I want you to close your eyes. That’s right, close your eyes and imagine. Imagine a world where you never have to enter your card details ever again. Gone are the days when you’d have to pull out your wallet to check your credit card number, gone are the days when you’d have to remember your expiry date, and gone are the days when you’d have to fill out checkout forms.

OK, now open them. How did that feel? Great? Well, that is exactly what the JavaScript Payment Request API hopes to fulfill.

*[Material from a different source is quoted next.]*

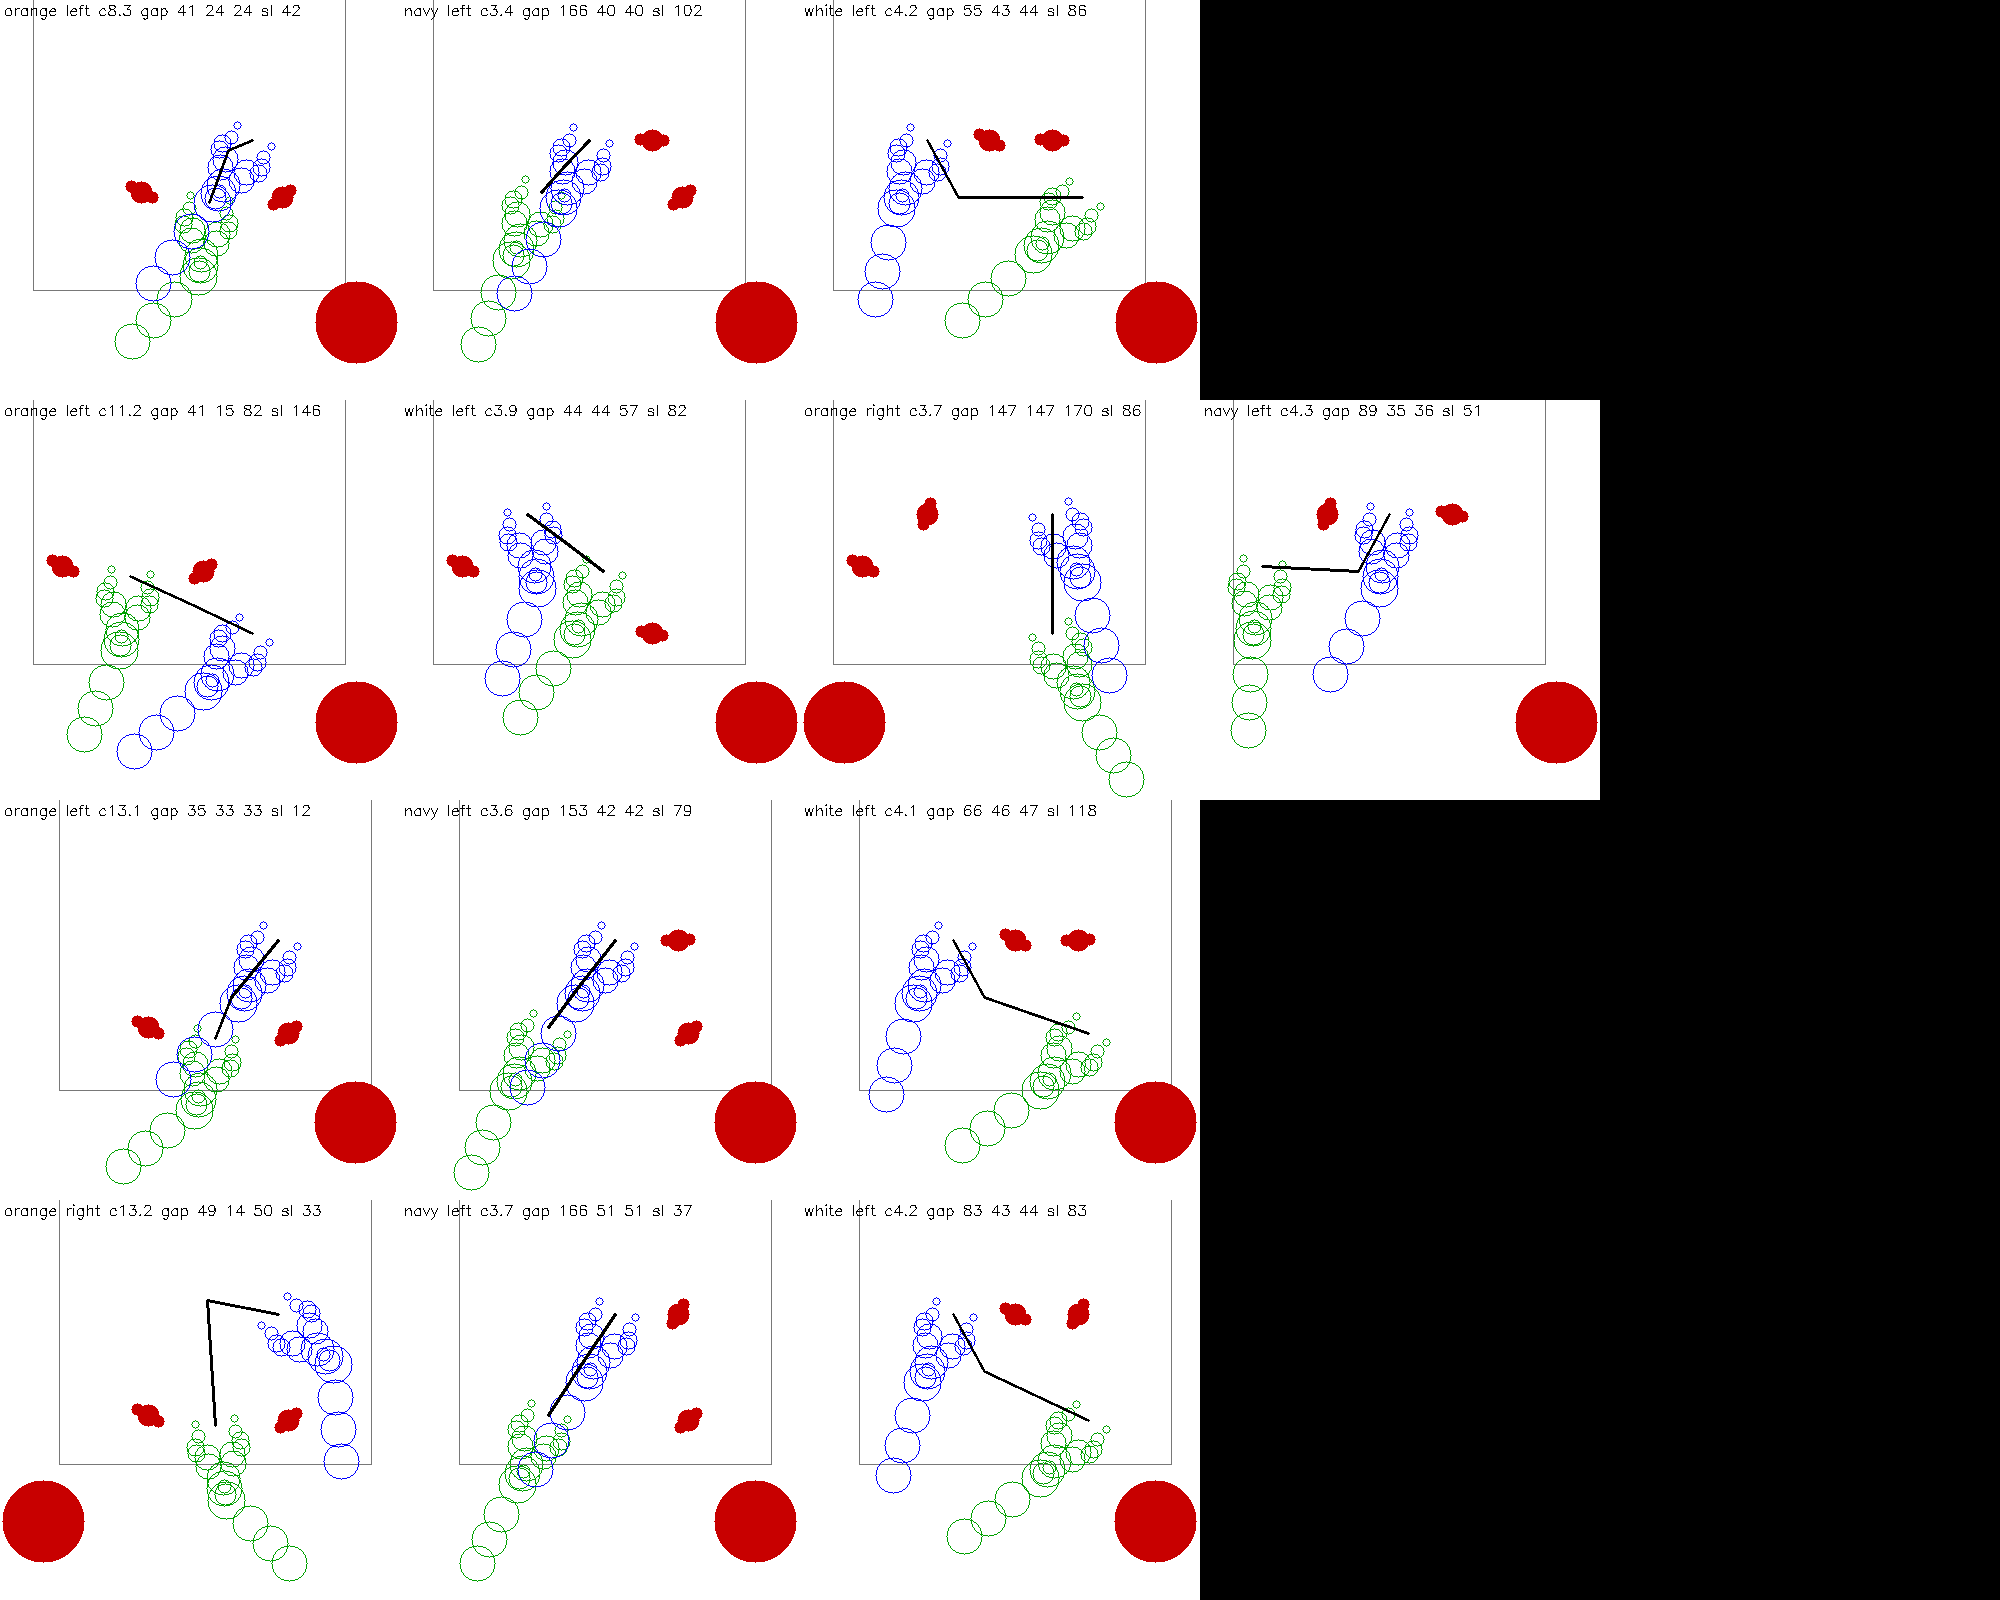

What is the Payment Request API? That is what I am here to tell you. Hopefully, by the end of this article, you will have an understanding of the following:

  • Why the Payment Request API exists
  • What the Payment Request API is
  • The goals of the Payment Request API
  • The basics of making a payment using the API

Why does the Payment Request API exist?

To answer that question, let’s do a little role playing, shall we? See the person below? That’s Rondo the Hairdresser. Rondo has a website and wants to sell his hair products. In the Payment API world, Rondo is known as the merchant.

Rondo The Hairdresser

See this happy lady? Her name is Sasha, and she wants to buy some hair products off Rondo. In the Payment API world, Sasha is known as the user.

Sasha The Buyer

Sasha goes to Rondo the Hairdresser’s website via a browser and finds the exact product she is looking for! She is super excited and clicks the Buy Now button, and then suddenly her face drops… She is greeted with this:

Example Of A Long Payment Form

Sasha can’t remember her credit card details, her wallet is downstairs, she really can’t be bothered to input her shipping address for the 100th time, and she is on her mobile. She decides to abandon her cart.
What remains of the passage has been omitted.